Wednesday, August 7, 2013

As School Starts, Some Thoughts on Peer Pressure




As parents send their charges off to school, one of their (many) worries is how much and what kinds of peer pressure their kids will have to resist.

As I’ve told (probably too many of) my students (some of whom had to endure the story multiple times), most peer pressure is internal, not external. I started smoking at 15 not because one of the cool kids offered me a cigarette, but because I thought (hoped) I would fit in better. In fact, my first public cigarette (I decided I needed to practice in private first) probably earned more raised eyebrows and stifled snickers (not the candy bar) than acceptance as one of the gang. Only in retrospect did I realize that nobody cared one way or another whether I smoked or not. Sadly, by that time it had become a habit that took 25 years to break.
Interestingly, however, those same parents who caution their kids about succumbing to the dangers of peer pressure often actually encourage peer pressure when the end result is desirable. How many parents try to encourage a behavior by pointing out a peer who is a positive role model, with the implicit, or even occasionally explicit, “Why can’t you be more like _____________?” I certainly heard it, and while I tried to NOT inflict that message on my daughter (who didn't need it), I am uncertain if I succeeded. 
One thing has been made clear to me in 40+ years of teaching: kids more often learn the lessons they want, not necessarily those we want to teach. They are at least as likely to substitute the name of a peer you’d rather they didn’t emulate as the one you had in mind.

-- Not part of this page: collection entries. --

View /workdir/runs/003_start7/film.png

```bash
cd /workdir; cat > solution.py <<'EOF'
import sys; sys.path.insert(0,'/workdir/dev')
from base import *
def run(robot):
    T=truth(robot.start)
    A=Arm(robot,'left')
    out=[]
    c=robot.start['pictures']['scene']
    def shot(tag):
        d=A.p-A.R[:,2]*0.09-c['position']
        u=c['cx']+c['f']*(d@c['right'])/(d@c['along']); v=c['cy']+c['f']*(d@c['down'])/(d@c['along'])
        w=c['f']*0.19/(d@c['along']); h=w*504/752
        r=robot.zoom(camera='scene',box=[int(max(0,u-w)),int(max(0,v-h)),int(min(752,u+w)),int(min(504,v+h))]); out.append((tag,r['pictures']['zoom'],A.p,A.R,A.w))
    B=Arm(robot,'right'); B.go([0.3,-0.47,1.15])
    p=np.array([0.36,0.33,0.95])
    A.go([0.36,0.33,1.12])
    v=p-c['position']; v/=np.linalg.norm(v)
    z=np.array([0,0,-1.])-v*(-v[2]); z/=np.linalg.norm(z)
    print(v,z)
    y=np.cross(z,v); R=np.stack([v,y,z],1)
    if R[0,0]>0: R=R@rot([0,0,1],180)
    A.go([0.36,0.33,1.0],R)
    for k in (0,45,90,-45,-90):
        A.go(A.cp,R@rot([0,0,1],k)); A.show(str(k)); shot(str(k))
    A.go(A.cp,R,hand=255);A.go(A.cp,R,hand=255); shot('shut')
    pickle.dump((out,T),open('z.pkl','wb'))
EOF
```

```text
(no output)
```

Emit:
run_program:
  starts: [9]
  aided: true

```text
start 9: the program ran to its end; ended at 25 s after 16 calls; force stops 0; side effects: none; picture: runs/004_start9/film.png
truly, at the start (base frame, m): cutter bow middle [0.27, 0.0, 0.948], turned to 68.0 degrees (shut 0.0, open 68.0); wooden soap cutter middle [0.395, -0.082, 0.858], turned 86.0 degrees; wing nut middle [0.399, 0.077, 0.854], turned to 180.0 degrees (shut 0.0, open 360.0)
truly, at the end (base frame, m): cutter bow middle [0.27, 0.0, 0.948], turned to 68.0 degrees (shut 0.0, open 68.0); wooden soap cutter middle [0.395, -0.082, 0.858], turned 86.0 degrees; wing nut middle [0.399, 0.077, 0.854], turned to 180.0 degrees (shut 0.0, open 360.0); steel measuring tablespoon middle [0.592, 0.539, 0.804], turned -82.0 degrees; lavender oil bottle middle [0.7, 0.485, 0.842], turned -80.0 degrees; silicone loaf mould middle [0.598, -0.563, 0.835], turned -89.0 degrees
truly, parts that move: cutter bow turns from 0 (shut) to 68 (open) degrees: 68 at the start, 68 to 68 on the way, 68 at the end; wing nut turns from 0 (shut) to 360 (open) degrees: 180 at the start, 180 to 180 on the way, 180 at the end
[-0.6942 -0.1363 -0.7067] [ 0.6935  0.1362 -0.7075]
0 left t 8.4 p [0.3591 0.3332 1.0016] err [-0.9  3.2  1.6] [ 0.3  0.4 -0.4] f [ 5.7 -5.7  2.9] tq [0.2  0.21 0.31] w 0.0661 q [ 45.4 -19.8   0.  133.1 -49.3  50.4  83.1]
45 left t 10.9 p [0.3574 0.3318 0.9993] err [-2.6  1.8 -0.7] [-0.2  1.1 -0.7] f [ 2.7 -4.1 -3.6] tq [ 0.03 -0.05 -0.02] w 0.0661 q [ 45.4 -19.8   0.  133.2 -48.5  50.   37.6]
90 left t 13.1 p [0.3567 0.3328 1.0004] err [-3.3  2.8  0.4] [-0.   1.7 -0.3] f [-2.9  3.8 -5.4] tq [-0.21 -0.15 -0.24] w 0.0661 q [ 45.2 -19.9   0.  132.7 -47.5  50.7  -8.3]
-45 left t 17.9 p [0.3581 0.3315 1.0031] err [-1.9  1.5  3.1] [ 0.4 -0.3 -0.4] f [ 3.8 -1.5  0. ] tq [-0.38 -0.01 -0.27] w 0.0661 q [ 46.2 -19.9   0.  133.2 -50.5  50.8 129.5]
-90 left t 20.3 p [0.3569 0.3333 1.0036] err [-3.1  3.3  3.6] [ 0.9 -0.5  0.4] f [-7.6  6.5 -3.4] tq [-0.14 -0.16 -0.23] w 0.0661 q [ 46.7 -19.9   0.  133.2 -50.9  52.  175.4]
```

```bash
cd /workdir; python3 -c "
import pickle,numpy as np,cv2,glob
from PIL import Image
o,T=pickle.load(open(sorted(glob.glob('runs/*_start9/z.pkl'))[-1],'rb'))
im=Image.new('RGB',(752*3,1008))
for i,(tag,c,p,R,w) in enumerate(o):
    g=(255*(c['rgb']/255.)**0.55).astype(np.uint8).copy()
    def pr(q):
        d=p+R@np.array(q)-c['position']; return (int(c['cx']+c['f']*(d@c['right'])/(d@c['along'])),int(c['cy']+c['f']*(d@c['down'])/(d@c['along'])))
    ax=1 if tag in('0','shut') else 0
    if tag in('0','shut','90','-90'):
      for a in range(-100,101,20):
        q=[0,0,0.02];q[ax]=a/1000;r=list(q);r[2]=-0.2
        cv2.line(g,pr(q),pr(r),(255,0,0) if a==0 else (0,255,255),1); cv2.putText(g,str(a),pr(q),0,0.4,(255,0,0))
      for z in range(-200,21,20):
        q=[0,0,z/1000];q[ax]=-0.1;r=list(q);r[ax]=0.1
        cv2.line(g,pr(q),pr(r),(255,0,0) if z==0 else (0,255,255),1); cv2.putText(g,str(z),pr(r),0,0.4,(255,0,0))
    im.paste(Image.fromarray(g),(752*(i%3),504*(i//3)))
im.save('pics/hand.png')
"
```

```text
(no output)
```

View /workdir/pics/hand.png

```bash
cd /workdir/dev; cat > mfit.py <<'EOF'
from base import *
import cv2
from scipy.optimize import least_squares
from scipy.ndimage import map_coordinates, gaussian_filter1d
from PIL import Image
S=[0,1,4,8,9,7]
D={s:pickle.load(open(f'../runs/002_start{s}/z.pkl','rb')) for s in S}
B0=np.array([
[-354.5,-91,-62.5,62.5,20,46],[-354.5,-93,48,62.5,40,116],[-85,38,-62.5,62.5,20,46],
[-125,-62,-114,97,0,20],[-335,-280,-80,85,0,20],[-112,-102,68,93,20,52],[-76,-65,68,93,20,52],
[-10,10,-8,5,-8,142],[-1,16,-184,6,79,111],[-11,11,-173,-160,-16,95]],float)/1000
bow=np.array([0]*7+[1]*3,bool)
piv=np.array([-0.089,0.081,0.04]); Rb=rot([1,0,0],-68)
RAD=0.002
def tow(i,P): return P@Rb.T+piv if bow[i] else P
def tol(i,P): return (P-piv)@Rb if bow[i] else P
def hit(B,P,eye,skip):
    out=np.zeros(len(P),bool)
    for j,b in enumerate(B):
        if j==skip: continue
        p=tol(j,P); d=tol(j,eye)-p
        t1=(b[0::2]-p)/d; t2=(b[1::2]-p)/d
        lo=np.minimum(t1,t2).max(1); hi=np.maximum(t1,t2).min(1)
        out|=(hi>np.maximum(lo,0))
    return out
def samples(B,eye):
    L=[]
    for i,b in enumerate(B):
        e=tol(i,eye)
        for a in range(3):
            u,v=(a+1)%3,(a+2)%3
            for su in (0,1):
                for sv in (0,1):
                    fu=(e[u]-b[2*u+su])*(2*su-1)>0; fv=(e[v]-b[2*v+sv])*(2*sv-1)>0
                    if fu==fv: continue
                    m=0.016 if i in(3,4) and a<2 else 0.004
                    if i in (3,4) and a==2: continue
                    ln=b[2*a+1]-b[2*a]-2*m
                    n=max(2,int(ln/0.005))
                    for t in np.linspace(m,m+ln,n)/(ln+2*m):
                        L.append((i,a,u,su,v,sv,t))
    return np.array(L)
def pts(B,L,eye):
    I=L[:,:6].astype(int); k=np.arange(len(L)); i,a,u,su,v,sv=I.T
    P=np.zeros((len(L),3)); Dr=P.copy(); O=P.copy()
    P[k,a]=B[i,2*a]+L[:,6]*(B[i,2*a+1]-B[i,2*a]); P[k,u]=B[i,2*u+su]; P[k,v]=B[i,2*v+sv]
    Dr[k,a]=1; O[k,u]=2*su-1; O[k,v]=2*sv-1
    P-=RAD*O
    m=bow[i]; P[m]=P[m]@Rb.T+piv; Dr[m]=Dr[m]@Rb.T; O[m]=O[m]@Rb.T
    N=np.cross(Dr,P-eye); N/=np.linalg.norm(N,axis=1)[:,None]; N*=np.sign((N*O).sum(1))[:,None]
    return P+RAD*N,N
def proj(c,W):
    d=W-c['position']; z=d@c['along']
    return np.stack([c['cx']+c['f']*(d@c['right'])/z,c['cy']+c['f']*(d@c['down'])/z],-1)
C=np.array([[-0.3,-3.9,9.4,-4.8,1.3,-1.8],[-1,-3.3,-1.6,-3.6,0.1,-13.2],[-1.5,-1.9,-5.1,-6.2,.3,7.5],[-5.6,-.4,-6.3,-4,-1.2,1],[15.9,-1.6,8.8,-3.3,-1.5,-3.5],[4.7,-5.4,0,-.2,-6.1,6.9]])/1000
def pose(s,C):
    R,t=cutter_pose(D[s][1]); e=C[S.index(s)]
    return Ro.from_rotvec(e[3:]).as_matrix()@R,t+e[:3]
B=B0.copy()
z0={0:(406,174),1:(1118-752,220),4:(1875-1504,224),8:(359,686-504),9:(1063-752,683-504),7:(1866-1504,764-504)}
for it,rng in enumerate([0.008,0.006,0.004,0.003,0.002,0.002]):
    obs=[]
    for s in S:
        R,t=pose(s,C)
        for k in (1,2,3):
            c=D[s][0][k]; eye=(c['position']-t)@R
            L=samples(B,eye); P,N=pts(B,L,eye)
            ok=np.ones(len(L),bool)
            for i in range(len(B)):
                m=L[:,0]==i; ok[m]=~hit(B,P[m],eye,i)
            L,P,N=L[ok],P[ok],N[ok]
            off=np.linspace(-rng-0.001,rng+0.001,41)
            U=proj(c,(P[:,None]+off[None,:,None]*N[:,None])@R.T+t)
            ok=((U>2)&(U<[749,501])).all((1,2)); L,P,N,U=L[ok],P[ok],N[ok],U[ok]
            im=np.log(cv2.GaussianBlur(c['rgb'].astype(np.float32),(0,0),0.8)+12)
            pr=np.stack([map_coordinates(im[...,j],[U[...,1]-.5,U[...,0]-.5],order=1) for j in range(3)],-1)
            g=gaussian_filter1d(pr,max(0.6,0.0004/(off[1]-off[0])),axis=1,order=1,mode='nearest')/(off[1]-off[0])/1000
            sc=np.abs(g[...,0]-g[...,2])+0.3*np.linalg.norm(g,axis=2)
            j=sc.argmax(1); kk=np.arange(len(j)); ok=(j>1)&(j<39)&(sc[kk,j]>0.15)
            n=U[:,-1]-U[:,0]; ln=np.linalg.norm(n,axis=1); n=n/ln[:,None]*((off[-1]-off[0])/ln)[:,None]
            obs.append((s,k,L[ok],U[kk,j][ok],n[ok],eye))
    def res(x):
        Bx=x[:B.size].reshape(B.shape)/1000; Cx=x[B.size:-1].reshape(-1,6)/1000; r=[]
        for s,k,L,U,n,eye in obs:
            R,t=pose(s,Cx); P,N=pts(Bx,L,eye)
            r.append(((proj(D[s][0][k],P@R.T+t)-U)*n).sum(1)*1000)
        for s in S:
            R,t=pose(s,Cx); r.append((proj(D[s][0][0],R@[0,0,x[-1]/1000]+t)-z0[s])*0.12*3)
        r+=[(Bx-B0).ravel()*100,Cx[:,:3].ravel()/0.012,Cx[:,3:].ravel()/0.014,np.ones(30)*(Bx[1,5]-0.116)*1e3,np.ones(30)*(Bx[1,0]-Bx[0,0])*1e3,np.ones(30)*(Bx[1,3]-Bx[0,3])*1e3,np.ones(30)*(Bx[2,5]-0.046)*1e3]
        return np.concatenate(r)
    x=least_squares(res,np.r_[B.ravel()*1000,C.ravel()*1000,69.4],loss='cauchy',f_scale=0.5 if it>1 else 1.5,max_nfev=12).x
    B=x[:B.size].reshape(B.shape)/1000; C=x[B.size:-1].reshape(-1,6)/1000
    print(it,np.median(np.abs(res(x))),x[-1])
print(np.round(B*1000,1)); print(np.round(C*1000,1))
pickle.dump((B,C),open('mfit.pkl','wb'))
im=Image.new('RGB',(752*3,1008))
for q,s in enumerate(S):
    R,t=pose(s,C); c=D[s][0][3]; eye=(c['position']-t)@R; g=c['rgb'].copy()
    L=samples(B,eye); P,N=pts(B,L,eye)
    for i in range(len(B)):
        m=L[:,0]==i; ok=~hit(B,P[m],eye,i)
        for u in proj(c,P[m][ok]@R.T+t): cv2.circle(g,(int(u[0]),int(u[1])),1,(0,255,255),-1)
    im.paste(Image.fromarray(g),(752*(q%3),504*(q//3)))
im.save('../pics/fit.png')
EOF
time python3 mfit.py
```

All your cautions about peer pressure went right in the opposite direction you intended, because peer pressure isn’t bad in and of itself. It’s only bad when the modeled behavior is objectionable (to you).
I’d suggest a more effective discussion of peer pressure with your child would incorporate recognition of that duality and seeming hypocrisy. In my experience, kids become more receptive to life lessons when you affirm the difficulties and contradictions they face in the decisions that confront them.